Error in RADdata2VCF

[jmgorospe]

Hello Lindsay,

Thanks for the polyRAD package. I am trying to use it to estimate polyploid genotypes for my supposedly polyploid RADseq data (which are samples from populations in the wild), for which there is not a reference genome available. My goal is to use the estimated polyploid genotypes for further analysis starting from a VCF file.

I imported data from STACKS using readStacks with the 'catalog', 'matches files' and the 'sumstatsFile'. I was able to follow the tutorial "Estimating genotype probabilities in a diversity panel" but I have an issue when trying to export the RADdata object to VCF format using the RADdata2VCF function. I get this error message:

Error in RADdata2VCF(myRADdata, file = "file.vcf",  : 
     Complete haplotype information not provided; unable to determine SNP positions.  Use refgenome argument in VCF2RADdata.

It seems I need the 'refgenome argument', but to my understanding I am lacking this. Do have any idea how can I come around this?

Thanks

[lvclark]

You can hack this with

attr(myRADdata$alleleNucleotides, "Variable_sites_only") <- FALSE

However, please be aware that variant positions in the output VCF may be incorrect, and it should not be used for functional annotation (e.g. determining protein coding consequences).

[jmgorospe]

Thanks for the reply. I tried your suggestion and I got an error message that I do not understand and I would appreciate some help. Here is the code:

> attr(myRADdata$alleleNucleotides, "Variable_sites_only") <- FALSE
> RADdata2VCF(myRADdata file = "myRADdata.vcf", asSNPs = TRUE, hindhe = TRUE)
Error in .Call2("solve_user_SEW0", start, end, width, PACKAGE = "IRanges") : 
     In range 21: at least two out of 'start', 'end', and 'width', must be supplied.
In addition: Warning message:
In RADdata2VCF(myRADdata, file = "myRADdata.vcf",  :
     Reference allele not indicated.  Using the major allele for each locus.

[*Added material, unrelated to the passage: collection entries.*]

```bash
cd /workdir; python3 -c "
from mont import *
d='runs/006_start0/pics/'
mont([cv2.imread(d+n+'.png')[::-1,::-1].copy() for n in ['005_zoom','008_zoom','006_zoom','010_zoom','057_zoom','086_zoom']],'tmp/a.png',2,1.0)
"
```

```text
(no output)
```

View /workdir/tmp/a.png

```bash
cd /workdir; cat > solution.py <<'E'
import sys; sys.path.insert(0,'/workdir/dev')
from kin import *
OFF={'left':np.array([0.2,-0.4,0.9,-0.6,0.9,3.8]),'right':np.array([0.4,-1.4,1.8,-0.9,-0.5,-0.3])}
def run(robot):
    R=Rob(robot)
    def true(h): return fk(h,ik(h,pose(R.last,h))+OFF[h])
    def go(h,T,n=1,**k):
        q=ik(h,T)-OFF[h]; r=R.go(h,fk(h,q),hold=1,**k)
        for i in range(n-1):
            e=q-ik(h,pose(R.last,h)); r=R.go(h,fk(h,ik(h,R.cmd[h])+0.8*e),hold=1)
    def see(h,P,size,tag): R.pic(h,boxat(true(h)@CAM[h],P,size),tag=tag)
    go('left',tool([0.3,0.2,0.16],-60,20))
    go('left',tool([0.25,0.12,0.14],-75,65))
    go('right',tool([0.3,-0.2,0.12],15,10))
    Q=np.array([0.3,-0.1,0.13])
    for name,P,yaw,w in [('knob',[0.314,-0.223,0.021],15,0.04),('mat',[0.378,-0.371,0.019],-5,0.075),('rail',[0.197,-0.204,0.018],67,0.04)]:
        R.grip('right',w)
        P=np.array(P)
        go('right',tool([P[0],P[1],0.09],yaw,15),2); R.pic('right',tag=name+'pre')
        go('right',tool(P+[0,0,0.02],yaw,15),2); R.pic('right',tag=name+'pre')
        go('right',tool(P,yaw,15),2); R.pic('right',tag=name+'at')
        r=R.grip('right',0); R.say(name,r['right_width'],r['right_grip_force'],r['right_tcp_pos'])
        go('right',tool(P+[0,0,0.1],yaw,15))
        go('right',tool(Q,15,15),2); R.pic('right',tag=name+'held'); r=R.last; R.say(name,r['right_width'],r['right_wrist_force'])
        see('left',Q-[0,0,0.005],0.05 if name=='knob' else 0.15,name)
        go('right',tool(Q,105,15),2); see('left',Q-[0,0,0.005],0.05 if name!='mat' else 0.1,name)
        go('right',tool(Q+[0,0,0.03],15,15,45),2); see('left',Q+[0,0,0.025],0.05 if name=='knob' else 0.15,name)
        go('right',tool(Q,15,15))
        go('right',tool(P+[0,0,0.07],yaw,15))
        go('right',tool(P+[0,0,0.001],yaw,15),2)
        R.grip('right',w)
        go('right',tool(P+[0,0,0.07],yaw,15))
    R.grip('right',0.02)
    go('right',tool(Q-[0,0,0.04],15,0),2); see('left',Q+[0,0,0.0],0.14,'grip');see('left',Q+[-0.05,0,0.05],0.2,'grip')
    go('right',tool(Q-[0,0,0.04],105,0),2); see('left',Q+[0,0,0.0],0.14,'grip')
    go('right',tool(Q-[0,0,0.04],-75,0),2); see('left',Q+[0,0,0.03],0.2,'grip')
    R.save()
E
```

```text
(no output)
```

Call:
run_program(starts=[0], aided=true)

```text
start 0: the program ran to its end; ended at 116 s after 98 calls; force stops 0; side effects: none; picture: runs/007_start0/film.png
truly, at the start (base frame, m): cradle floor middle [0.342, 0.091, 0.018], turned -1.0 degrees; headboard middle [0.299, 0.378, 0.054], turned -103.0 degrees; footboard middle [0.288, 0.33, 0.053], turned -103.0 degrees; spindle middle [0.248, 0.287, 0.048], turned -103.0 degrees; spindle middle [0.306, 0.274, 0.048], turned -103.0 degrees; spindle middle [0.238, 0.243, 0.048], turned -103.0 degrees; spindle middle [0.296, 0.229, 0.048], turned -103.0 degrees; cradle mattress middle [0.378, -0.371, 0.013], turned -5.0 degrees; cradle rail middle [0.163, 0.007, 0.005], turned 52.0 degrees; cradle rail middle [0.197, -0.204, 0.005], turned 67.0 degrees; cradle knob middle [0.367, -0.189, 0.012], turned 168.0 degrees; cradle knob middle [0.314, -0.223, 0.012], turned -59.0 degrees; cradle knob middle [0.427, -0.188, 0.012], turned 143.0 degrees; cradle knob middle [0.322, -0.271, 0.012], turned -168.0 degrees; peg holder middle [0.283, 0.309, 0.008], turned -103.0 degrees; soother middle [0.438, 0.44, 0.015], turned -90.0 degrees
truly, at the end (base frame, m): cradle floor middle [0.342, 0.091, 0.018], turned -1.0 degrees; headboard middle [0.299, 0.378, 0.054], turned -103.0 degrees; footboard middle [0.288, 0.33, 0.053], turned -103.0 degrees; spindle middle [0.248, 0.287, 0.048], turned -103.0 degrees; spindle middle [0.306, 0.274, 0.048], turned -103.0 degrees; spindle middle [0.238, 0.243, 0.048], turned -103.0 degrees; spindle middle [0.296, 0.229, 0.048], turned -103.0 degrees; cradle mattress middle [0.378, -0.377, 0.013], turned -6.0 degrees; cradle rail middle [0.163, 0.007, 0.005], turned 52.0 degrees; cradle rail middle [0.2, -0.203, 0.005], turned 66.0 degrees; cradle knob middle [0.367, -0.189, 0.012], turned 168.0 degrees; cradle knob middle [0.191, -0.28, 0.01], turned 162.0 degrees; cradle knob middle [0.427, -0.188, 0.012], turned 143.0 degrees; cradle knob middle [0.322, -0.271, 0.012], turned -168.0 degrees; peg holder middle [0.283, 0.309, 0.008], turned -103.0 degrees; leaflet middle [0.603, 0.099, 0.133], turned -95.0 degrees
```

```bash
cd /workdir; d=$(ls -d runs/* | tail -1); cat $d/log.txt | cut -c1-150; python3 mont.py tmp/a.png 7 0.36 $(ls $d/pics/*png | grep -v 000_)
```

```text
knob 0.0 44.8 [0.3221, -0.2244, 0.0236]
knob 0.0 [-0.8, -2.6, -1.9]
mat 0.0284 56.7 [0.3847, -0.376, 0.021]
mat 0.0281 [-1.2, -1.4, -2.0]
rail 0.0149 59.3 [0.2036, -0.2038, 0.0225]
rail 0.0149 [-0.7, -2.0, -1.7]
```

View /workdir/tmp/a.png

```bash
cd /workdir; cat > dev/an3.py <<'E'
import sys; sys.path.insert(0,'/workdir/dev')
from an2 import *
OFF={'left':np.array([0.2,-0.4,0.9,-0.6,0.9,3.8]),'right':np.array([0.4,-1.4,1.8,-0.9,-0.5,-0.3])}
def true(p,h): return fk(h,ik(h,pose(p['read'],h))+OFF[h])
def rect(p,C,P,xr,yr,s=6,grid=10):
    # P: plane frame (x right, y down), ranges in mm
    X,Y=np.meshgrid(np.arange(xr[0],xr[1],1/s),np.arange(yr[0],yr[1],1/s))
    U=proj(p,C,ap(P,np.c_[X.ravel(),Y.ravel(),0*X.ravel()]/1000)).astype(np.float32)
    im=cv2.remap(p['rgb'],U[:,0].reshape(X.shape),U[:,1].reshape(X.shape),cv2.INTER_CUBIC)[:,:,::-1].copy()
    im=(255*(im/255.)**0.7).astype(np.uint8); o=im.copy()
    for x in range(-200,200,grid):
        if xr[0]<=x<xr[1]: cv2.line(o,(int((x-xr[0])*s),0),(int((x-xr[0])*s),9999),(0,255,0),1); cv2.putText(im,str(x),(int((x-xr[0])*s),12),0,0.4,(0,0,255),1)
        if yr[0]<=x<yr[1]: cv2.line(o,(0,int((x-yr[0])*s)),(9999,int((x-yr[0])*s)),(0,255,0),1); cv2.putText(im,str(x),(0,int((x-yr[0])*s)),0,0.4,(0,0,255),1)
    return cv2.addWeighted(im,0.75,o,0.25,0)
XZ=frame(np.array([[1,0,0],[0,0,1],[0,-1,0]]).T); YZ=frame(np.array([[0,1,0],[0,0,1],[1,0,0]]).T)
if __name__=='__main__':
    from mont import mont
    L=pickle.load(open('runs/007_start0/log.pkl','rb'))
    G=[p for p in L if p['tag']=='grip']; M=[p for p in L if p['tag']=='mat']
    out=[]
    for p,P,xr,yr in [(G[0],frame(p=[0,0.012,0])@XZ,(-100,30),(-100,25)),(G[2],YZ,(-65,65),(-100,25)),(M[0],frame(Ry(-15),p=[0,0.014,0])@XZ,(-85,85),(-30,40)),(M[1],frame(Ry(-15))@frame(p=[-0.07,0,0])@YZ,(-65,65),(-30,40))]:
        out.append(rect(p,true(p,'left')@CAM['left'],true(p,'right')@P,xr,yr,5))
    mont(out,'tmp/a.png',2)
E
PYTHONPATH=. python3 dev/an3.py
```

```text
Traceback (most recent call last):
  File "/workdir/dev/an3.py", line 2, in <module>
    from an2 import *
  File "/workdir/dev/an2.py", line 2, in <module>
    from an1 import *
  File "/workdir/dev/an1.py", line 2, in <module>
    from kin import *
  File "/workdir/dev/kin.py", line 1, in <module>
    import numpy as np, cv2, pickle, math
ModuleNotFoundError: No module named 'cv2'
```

Thanks for the warning about functional annotation, I plan to use the VCF for some demographic analyses and compare with results with the diploidized dataset

[lvclark]

I'm not sure it will solve the issue, but here is something to try. My best guess is it is a problem with how alleleNucleotides is formatted.

an2 <- gsub("[\\.\\-]", "", myRADdata$alleleNucleotides") # Remove indel characters
blank_alleles <- which(nchar(an2) == 0) # Alleles with nothing but indel characters
blank_loci <- unique(myRADdata$alleles2loc[blank_alleles])
ok_loci <- setdiff(myRADdata$alleles2loc, blank_loci) # Loci that don't have any "blank" alleles
myRADdata2 <- SubsetByLocus(myRADdata, ok_loci) # Subset object

[jmgorospe]

Hi Lindsay,

Thanks for the reply.

I tried your suggestion but, unfortunately, I still got the same error and warning.

I have attached a subset of my RADdata object in case it would help to replicate the issue. myRADdata_subset.zip

[lvclark]

Thanks for your patience. I was able to eliminate the error with:

myRADdata_subset2 <- SubsetByLocus(myRADdata_subset, which(!is.na(myRADdata_subset$locTable$Chr)))

RADdata2VCF(myRADdata_subset2, file = "myRADdata.vcf", asSNPs = TRUE, hindhe = TRUE)

That warning should not be a problem if you are just using the VCF for population genetics.

[jmgorospe]

Hi Lindsay,

Thanks for the reply. I tried the code you suggested and I succeed to generate the VCF file.

Thank you very much for your help with the issue!